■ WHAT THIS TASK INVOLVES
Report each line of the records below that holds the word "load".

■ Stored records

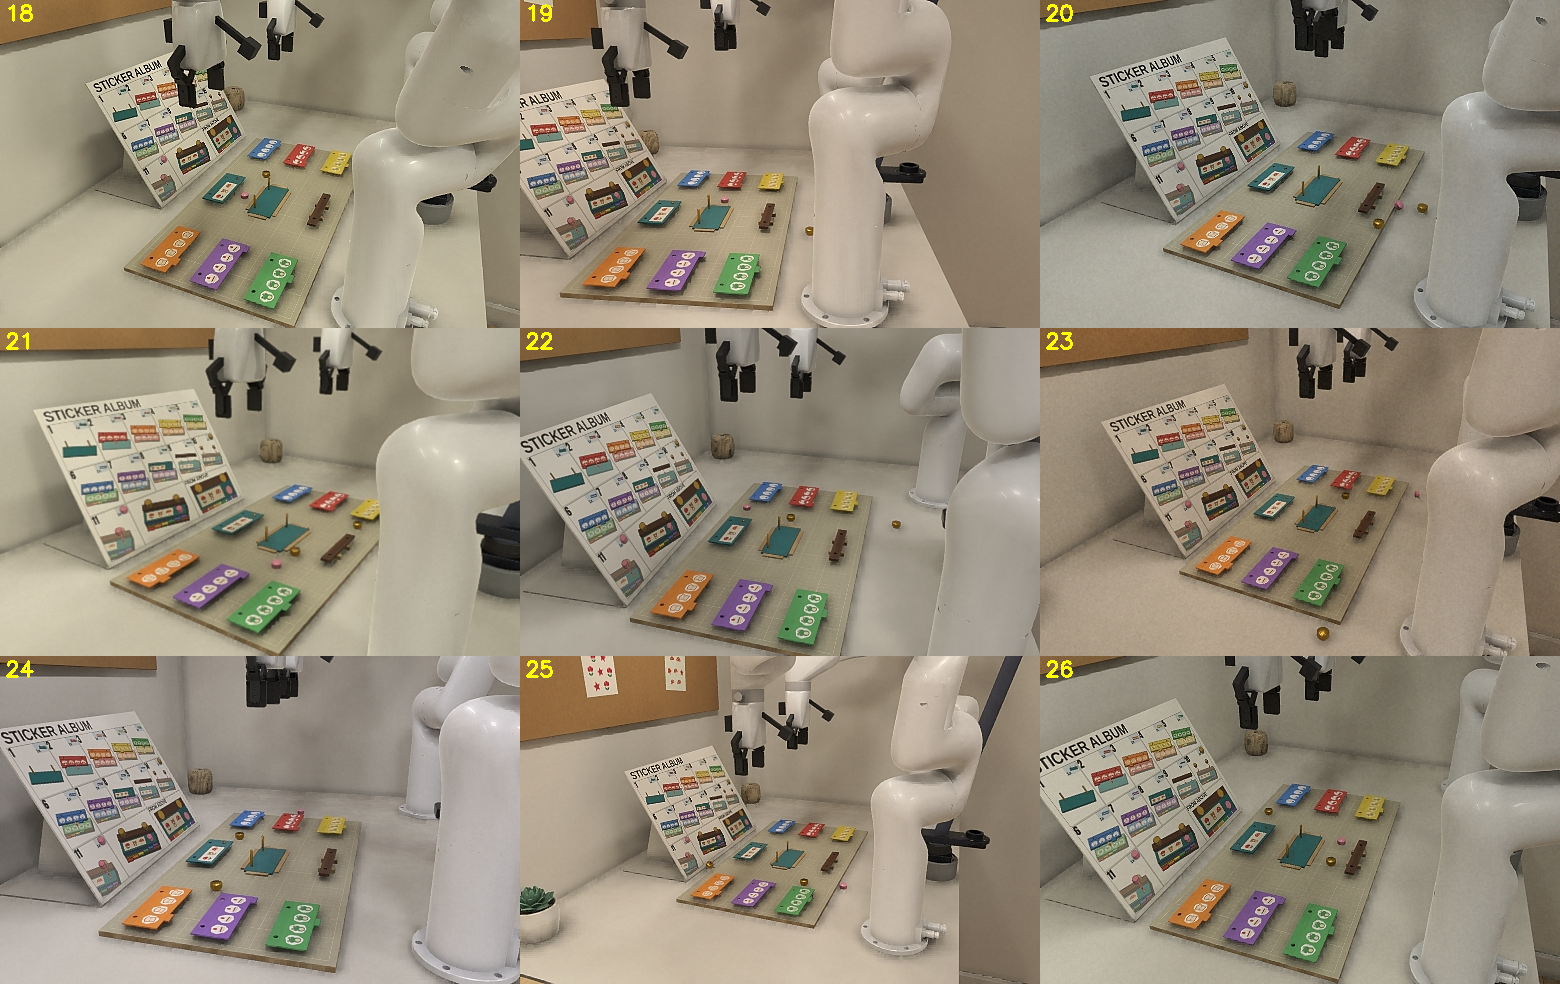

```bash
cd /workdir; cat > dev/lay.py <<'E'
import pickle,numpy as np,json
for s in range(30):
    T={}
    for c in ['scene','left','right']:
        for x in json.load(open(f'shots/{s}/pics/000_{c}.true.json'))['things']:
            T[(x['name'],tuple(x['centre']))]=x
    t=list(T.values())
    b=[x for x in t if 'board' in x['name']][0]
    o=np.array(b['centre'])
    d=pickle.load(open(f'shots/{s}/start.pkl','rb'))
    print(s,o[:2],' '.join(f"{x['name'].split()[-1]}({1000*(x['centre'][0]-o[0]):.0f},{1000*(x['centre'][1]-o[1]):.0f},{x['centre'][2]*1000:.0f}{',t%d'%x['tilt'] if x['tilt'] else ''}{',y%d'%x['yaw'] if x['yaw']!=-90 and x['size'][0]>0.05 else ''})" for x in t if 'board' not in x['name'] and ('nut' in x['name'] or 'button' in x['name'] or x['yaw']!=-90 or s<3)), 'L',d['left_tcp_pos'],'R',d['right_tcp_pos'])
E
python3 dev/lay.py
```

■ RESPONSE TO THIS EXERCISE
        for x in json.load(open(f'shots/{s}/pics/000_{c}.true.json'))['things']:
    d=pickle.load(open(f'shots/{s}/start.pkl','rb'))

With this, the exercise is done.